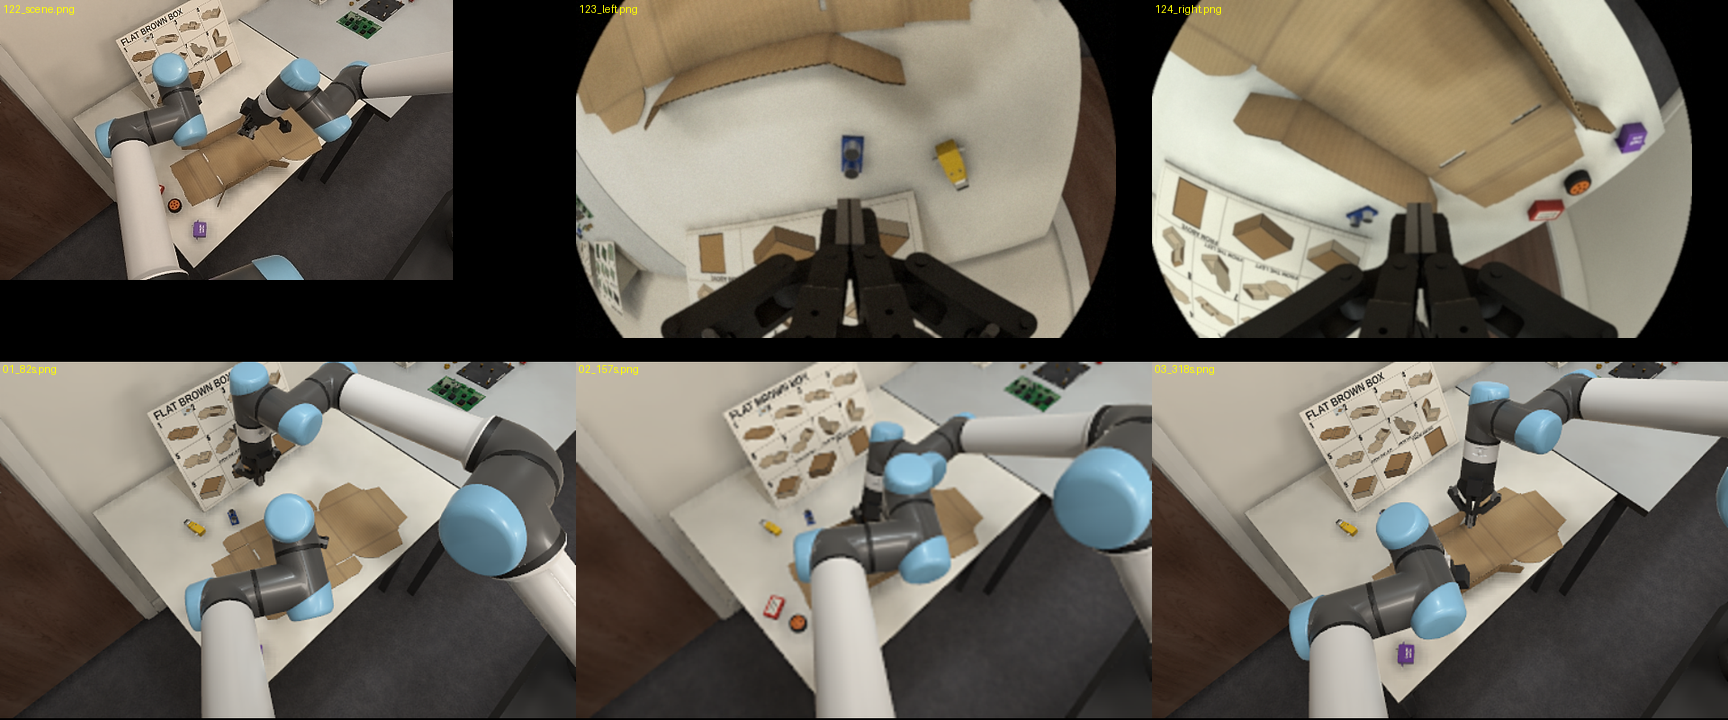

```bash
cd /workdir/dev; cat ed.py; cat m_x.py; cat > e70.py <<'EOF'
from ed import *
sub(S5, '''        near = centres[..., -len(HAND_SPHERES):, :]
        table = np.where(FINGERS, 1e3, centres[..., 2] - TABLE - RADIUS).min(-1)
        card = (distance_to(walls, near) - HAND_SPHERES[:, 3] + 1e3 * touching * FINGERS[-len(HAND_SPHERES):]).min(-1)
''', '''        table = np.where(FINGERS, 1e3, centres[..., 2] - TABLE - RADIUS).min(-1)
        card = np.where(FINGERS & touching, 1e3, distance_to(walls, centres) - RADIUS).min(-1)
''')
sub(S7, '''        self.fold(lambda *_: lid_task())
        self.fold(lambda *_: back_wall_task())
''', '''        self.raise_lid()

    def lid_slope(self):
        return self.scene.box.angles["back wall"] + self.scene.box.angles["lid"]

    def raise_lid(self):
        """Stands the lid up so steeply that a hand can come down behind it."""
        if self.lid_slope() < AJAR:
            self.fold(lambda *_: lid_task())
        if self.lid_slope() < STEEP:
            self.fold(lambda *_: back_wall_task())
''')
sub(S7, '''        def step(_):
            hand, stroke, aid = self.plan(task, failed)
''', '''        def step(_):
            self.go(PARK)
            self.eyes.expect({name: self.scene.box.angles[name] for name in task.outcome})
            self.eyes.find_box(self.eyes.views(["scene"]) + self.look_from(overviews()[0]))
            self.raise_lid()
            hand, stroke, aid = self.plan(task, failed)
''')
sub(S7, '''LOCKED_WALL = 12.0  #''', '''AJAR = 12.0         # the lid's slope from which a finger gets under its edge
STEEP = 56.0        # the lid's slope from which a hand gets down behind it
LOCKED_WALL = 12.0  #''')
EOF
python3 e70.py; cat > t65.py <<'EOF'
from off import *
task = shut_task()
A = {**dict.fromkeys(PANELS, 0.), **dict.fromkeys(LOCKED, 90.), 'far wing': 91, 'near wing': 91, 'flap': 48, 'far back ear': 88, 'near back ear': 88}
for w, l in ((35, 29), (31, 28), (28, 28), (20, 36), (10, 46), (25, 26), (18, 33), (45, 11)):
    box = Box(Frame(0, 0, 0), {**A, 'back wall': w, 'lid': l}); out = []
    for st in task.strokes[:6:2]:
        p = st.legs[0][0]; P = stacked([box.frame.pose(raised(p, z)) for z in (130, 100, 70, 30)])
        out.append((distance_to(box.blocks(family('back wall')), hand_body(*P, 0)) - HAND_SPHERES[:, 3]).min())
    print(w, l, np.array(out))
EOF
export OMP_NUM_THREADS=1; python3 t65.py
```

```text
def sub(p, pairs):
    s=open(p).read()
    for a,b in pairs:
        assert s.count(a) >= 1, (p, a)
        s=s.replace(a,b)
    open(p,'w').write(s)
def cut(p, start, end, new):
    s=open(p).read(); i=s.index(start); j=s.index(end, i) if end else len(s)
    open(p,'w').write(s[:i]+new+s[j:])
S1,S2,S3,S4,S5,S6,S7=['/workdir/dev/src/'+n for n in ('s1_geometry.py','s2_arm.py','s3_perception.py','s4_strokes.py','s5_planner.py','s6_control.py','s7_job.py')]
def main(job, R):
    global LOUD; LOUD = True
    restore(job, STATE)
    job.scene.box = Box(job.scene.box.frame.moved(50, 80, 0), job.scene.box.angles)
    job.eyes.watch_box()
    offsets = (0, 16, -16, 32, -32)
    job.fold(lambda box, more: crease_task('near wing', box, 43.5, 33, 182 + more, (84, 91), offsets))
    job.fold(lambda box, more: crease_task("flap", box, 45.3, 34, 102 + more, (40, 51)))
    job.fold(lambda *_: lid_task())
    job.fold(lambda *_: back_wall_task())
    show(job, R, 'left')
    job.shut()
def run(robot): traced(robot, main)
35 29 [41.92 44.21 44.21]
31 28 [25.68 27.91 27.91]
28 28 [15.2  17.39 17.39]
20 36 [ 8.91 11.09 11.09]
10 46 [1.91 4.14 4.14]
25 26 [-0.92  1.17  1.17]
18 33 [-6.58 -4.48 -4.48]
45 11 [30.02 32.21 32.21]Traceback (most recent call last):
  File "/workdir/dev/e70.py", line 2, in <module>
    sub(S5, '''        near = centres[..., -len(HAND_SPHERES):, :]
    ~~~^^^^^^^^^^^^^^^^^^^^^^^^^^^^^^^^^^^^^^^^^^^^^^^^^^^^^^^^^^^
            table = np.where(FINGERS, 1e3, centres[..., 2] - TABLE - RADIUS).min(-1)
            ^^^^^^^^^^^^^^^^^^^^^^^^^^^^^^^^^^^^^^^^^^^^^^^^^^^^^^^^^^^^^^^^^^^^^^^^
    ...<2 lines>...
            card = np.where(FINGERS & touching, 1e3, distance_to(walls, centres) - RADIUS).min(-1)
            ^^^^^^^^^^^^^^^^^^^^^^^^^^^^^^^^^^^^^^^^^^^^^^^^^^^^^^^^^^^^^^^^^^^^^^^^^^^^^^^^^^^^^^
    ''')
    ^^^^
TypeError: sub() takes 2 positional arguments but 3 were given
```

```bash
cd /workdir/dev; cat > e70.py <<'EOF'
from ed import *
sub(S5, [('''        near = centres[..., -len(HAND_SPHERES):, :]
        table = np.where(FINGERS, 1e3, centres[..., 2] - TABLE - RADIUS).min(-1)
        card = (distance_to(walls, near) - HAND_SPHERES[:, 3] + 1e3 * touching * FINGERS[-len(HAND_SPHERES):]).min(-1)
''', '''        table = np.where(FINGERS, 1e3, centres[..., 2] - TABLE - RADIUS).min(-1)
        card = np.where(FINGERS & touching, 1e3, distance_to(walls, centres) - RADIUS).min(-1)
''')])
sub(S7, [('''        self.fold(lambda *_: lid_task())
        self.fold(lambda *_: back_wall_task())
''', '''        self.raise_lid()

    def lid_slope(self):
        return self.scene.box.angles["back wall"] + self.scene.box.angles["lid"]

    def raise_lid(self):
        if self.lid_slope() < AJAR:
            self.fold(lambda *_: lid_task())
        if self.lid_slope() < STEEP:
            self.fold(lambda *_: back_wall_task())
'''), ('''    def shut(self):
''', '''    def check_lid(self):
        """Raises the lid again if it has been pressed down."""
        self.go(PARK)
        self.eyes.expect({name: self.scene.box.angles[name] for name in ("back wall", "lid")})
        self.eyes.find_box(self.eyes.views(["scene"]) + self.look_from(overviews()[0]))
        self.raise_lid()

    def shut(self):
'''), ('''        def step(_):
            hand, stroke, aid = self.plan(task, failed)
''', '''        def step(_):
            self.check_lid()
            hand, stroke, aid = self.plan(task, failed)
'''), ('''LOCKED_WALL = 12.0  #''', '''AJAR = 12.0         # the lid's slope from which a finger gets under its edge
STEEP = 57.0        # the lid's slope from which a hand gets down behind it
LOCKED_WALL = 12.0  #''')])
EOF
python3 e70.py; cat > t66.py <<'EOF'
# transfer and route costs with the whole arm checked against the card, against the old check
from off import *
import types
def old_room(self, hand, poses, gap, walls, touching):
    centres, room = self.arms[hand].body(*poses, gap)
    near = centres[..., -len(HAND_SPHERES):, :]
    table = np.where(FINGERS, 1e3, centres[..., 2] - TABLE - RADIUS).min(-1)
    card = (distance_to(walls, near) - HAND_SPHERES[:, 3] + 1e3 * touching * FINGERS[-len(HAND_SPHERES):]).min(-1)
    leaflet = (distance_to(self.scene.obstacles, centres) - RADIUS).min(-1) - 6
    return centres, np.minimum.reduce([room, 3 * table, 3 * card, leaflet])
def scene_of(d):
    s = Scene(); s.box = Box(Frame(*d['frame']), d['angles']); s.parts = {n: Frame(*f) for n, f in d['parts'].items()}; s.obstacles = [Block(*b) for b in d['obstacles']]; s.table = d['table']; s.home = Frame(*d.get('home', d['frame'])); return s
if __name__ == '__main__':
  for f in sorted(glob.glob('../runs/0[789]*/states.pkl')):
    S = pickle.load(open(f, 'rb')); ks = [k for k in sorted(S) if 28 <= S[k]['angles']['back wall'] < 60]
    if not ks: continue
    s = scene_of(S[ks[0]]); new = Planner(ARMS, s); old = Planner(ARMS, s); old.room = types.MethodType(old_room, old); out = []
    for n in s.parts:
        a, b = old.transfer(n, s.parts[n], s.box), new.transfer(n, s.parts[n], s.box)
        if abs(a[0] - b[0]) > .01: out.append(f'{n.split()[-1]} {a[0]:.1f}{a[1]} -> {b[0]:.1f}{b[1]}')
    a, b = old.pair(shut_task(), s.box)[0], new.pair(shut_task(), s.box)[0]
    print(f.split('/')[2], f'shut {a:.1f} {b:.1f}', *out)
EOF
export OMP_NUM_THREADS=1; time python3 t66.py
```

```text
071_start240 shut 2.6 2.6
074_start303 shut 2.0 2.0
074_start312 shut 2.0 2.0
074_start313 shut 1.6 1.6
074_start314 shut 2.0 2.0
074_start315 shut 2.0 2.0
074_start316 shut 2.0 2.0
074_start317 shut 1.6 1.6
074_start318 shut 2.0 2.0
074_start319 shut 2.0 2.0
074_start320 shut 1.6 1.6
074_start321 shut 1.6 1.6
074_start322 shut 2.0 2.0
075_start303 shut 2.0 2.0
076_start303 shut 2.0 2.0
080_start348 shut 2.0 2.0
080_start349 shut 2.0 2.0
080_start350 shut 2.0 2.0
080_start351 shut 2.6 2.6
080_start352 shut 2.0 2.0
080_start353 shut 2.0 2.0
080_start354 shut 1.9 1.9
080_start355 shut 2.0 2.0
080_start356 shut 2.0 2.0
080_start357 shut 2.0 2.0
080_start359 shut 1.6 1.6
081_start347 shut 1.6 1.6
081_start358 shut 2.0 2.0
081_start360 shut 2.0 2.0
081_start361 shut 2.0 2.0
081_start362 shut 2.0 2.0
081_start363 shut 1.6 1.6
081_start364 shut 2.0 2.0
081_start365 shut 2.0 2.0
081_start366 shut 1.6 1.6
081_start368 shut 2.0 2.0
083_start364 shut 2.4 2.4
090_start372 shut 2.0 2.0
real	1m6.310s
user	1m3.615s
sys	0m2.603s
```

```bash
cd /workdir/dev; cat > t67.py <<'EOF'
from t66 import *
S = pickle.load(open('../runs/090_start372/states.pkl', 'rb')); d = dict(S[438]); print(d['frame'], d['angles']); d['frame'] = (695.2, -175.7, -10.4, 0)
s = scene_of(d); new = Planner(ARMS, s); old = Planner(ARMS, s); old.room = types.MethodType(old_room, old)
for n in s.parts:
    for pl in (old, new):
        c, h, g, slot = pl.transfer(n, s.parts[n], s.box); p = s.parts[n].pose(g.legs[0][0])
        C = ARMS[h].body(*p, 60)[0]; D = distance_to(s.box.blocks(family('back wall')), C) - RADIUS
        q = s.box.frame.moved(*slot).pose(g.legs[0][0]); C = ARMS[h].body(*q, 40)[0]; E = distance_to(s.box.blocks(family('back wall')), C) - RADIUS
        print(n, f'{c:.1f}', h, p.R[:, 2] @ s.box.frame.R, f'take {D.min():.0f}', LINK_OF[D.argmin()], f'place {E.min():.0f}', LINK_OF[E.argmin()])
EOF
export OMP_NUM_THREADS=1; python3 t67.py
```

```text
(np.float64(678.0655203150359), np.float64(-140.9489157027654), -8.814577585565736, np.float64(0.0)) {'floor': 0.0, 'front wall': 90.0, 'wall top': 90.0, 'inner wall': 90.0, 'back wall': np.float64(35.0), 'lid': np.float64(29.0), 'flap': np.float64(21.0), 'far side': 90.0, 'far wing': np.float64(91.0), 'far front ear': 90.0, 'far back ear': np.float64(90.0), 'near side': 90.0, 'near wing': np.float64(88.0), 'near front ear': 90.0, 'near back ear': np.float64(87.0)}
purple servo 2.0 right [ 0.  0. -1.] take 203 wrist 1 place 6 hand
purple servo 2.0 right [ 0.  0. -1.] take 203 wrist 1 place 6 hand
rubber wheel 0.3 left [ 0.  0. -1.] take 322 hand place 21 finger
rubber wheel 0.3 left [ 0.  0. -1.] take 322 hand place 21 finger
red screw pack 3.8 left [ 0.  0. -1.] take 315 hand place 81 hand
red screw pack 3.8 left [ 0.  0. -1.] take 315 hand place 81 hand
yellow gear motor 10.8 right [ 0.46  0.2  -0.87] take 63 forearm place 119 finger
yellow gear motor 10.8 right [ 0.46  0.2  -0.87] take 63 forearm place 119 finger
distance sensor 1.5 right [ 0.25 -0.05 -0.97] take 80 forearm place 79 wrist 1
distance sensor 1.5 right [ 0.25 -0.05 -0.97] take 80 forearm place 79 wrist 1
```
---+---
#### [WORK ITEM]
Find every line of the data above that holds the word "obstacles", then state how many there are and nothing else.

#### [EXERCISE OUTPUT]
2